12 May 2014

Gandalf and Picard: a bro-mance made in sci-fi heaven

Meeting Gandalf would be quite out of this world, but encountering Gandalf side-by-side with Star Trek’s Jean-Luc Picard took me to a whole new space-time continuum.

This most unlikely of interviewing assignments also turned out to be one of the most entertaining. Wise old wizard Sir Ian McKellen and Starfleet commander Sir Patrick Stewart turned up in Soho this morning to publicise their latest X-Men movie.

They reprise their roles as Magneto and Professor X respectively, forced in old age to confront the errors of their youth. Both actors appear to find the focus on ageing particularly poignant.

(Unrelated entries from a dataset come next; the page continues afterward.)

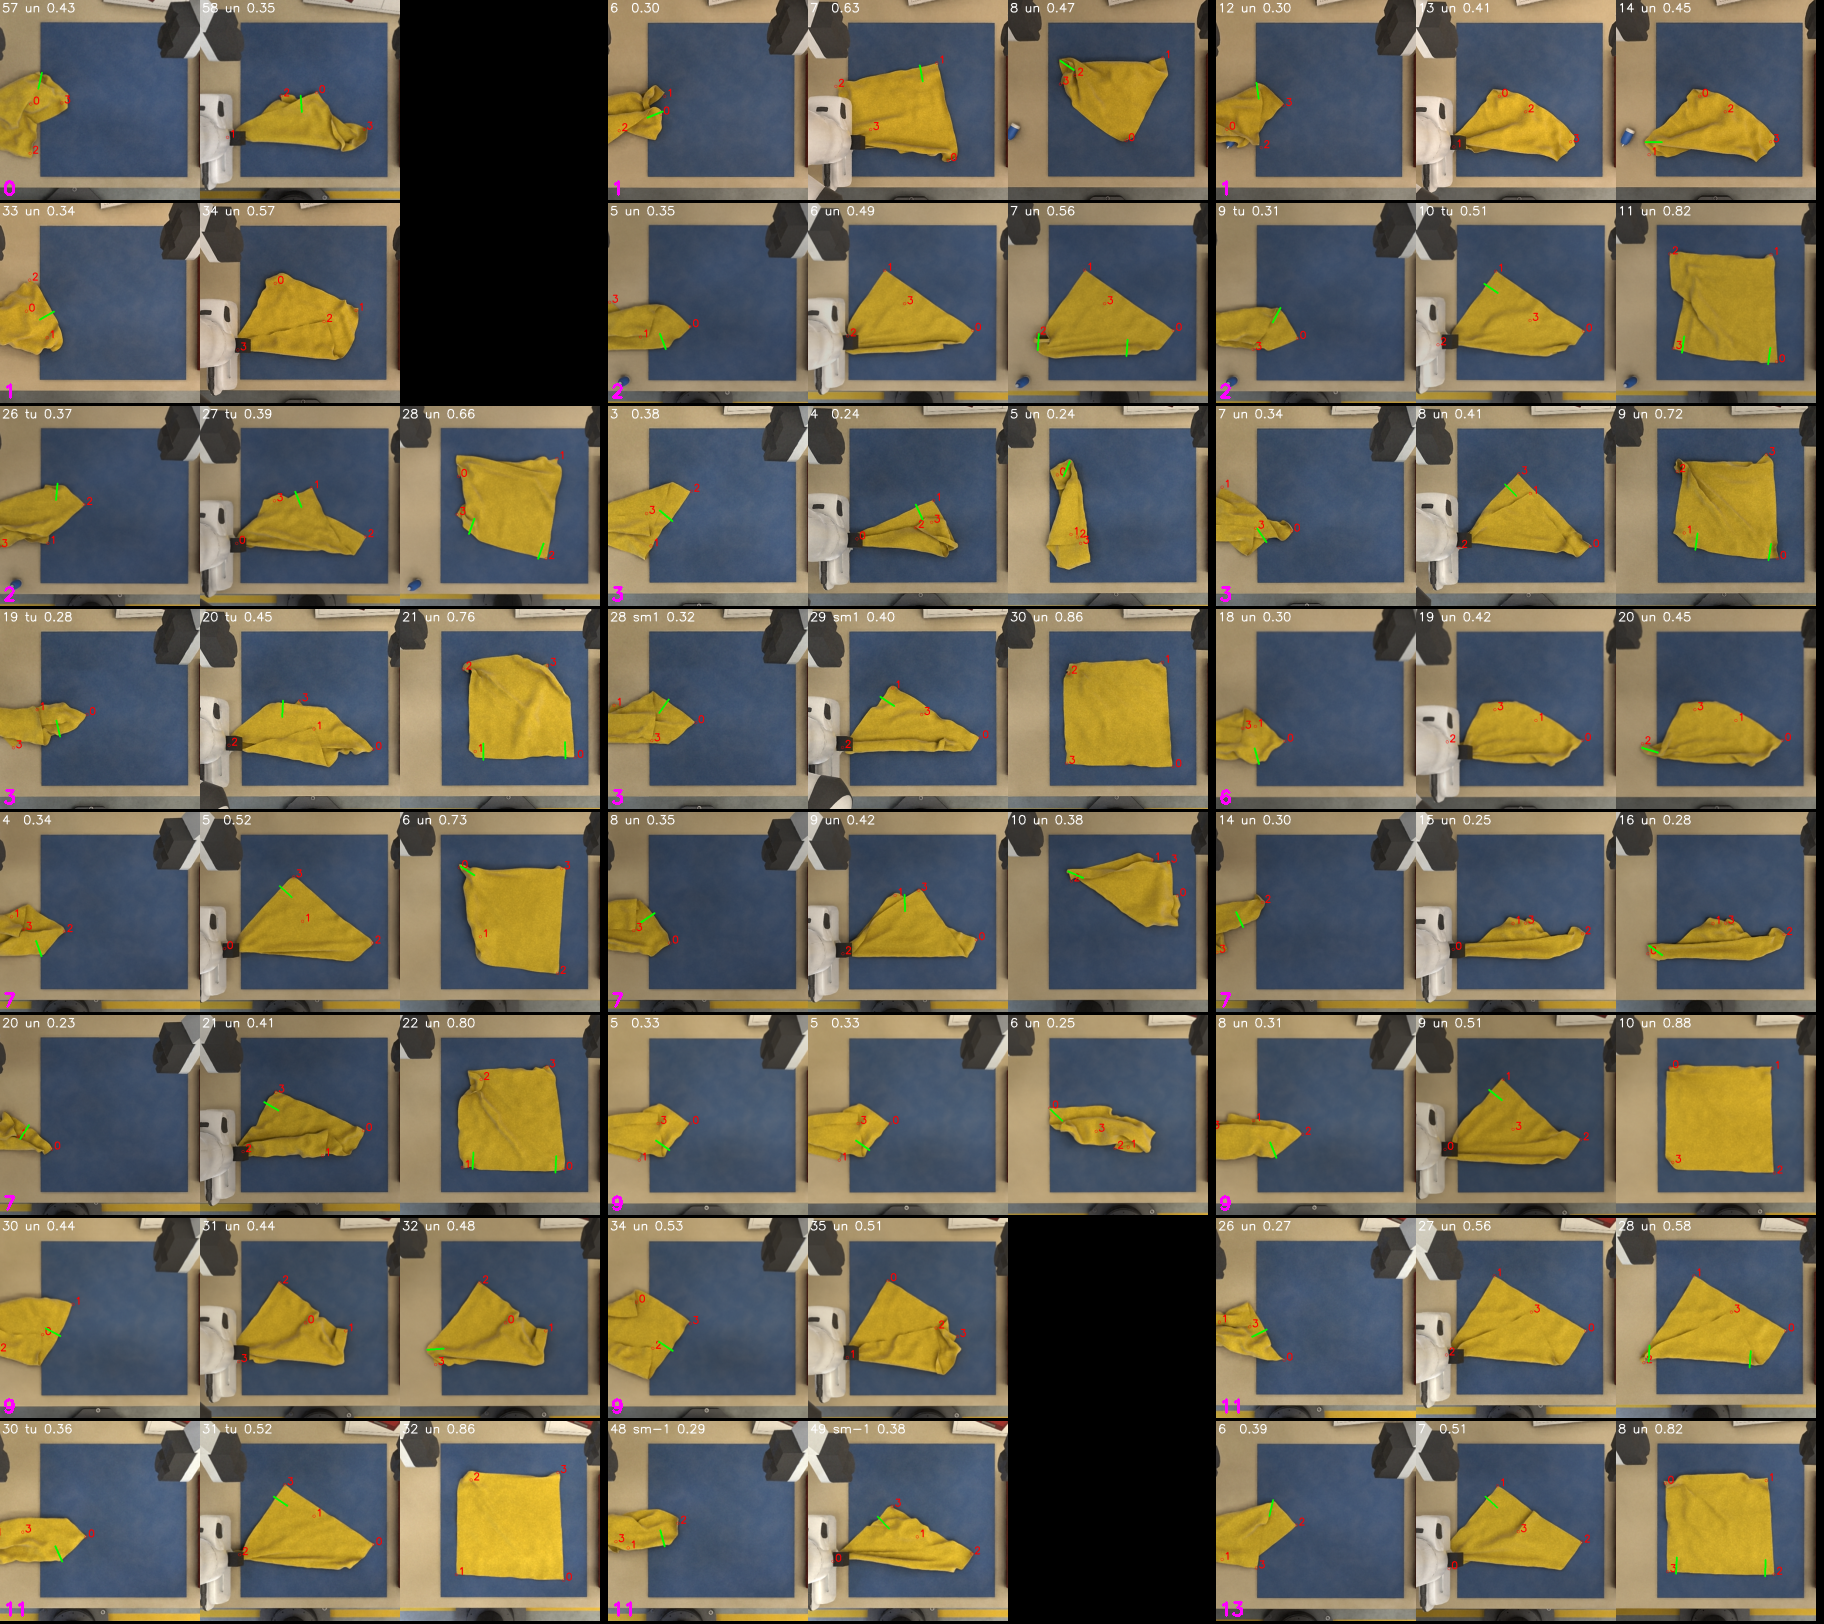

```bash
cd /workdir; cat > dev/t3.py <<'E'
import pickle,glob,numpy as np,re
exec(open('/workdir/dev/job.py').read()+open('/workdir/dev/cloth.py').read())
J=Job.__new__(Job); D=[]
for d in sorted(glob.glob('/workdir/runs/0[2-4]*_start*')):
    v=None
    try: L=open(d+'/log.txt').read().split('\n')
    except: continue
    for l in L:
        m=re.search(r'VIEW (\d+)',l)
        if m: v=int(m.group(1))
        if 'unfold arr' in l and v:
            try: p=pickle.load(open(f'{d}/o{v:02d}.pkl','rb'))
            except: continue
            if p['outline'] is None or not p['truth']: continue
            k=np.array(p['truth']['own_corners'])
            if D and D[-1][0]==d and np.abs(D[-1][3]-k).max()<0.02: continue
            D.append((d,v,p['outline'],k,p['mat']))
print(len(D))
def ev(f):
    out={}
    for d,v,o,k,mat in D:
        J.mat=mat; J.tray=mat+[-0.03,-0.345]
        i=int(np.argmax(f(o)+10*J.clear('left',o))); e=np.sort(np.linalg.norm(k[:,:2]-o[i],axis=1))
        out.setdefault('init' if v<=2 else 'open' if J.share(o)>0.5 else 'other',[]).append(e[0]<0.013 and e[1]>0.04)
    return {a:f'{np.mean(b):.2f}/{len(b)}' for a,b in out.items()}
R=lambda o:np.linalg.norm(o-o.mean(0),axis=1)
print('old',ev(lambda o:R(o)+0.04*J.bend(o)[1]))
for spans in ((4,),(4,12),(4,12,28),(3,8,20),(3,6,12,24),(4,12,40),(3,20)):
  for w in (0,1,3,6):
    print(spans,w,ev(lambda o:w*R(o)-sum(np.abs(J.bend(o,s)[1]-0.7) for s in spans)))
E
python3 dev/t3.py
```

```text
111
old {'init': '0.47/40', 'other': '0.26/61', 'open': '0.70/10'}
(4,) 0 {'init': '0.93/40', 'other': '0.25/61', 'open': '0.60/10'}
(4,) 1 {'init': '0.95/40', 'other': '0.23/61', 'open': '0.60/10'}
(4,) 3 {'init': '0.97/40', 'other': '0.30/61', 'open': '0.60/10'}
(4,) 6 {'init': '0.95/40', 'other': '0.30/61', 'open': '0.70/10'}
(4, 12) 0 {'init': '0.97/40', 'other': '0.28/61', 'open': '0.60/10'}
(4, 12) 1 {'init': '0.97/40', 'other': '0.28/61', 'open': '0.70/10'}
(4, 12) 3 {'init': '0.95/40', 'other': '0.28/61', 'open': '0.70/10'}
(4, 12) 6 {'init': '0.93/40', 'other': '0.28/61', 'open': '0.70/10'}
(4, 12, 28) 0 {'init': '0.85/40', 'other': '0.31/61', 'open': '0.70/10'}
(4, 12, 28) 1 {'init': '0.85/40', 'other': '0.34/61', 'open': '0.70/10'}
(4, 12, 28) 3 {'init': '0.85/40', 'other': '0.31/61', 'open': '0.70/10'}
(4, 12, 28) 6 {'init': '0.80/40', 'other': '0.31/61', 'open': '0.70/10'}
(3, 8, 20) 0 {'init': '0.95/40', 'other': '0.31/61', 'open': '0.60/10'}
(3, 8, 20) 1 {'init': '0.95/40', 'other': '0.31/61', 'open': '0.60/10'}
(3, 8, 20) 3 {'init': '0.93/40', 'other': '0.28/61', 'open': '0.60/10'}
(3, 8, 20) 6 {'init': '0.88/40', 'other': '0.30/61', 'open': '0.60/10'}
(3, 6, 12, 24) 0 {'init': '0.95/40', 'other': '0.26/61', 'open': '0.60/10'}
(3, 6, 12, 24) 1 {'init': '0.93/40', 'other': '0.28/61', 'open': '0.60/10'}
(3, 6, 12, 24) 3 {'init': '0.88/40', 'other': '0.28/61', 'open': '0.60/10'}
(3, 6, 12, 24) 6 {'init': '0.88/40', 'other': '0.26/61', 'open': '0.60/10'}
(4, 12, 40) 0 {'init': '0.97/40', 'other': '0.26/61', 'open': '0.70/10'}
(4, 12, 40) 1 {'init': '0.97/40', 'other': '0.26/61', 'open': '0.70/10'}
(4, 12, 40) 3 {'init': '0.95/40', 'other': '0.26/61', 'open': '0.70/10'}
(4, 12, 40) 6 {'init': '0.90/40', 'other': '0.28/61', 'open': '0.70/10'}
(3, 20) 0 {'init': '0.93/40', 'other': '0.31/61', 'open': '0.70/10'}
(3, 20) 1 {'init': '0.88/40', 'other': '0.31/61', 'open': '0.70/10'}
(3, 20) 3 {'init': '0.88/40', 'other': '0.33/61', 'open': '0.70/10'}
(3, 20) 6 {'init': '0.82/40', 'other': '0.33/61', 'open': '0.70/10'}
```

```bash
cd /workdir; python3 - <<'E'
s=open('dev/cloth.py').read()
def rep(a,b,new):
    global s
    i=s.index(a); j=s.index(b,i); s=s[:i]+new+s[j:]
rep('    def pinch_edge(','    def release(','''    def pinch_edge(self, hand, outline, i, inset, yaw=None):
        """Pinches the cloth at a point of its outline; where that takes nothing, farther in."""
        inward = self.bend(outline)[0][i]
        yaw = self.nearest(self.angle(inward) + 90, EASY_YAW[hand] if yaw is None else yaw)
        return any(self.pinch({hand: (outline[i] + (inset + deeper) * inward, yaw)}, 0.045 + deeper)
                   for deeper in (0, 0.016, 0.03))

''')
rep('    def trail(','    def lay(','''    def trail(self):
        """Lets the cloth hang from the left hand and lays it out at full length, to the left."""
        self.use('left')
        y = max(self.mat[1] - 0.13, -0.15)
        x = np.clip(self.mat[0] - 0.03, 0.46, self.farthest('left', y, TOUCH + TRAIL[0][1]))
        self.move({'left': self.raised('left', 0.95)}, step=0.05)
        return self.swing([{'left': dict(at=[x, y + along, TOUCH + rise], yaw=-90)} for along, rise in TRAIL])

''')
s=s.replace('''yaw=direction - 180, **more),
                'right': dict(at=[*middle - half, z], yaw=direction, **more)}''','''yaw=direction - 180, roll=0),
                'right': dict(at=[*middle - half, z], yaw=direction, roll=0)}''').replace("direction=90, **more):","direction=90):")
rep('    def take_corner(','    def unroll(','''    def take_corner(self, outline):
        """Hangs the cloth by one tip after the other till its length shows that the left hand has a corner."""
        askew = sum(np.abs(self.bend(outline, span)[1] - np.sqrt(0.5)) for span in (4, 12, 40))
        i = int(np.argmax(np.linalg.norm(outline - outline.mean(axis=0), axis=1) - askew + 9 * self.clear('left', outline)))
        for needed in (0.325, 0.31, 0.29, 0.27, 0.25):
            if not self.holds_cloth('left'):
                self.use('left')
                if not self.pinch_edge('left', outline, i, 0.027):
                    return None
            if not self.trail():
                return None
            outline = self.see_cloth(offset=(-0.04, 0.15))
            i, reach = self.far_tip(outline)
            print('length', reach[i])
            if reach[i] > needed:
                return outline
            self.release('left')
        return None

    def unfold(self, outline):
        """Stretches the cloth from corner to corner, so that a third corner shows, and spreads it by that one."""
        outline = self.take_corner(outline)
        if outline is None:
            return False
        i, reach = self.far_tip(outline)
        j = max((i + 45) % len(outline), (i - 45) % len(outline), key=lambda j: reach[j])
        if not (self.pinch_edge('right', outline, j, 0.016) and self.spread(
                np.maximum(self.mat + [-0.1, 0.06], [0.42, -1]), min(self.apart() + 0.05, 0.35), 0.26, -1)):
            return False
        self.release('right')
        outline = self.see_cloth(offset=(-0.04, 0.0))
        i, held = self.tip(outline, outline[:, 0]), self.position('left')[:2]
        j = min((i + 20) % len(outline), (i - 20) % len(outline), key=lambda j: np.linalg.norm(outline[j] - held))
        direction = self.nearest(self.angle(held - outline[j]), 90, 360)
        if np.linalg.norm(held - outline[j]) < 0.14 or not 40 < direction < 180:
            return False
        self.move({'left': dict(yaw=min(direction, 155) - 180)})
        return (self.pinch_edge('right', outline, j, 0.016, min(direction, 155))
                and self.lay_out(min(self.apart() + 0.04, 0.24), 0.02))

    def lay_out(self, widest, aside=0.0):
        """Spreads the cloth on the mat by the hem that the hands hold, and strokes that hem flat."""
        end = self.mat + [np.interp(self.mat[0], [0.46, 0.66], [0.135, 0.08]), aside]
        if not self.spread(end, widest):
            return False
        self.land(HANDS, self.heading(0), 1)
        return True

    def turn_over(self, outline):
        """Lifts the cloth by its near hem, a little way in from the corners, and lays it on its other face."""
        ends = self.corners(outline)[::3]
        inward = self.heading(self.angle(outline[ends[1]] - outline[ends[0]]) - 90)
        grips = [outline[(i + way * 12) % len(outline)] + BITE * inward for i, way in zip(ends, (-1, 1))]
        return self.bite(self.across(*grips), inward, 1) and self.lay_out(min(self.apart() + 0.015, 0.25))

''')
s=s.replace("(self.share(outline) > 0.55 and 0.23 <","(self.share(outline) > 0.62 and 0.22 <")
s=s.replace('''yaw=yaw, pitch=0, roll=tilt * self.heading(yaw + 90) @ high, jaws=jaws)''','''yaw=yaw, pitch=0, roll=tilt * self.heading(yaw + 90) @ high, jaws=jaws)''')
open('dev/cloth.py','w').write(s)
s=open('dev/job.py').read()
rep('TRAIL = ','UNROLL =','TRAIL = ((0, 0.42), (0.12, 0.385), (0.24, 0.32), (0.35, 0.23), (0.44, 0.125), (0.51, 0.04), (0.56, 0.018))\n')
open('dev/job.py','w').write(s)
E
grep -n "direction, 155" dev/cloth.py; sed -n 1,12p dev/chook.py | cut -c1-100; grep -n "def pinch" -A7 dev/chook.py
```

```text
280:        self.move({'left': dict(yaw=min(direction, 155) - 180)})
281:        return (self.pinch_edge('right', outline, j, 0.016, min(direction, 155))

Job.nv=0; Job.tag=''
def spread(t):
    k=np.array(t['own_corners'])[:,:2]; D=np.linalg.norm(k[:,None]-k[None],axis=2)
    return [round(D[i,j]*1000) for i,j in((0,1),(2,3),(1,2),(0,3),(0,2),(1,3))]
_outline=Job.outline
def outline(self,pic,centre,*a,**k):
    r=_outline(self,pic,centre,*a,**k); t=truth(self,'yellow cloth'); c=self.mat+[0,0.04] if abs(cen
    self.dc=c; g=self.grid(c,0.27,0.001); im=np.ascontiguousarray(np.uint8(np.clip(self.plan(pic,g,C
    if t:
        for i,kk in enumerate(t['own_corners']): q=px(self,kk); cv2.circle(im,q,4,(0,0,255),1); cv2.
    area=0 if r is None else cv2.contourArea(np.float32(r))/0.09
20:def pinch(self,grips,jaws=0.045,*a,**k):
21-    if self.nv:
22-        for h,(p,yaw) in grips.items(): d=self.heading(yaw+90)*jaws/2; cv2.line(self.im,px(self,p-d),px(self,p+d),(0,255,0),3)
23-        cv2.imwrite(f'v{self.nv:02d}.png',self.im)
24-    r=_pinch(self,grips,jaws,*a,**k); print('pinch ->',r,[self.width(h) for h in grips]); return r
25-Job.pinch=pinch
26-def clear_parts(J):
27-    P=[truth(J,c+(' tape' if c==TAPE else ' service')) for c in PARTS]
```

Sir Ian was diagnosed with prostate cancer a few years back, and as Sir Patrick starts telling me: “I do find that I have a much more urgent feeling to enjoy myself now”, his co-star interjects: “I thought you were going to say an urgent need to go to the lavatory.”

If the film deals with the wisdom of age, it’s as much about mankind’s persecution of minorities – the mutants, as Sir Ian freely recognises.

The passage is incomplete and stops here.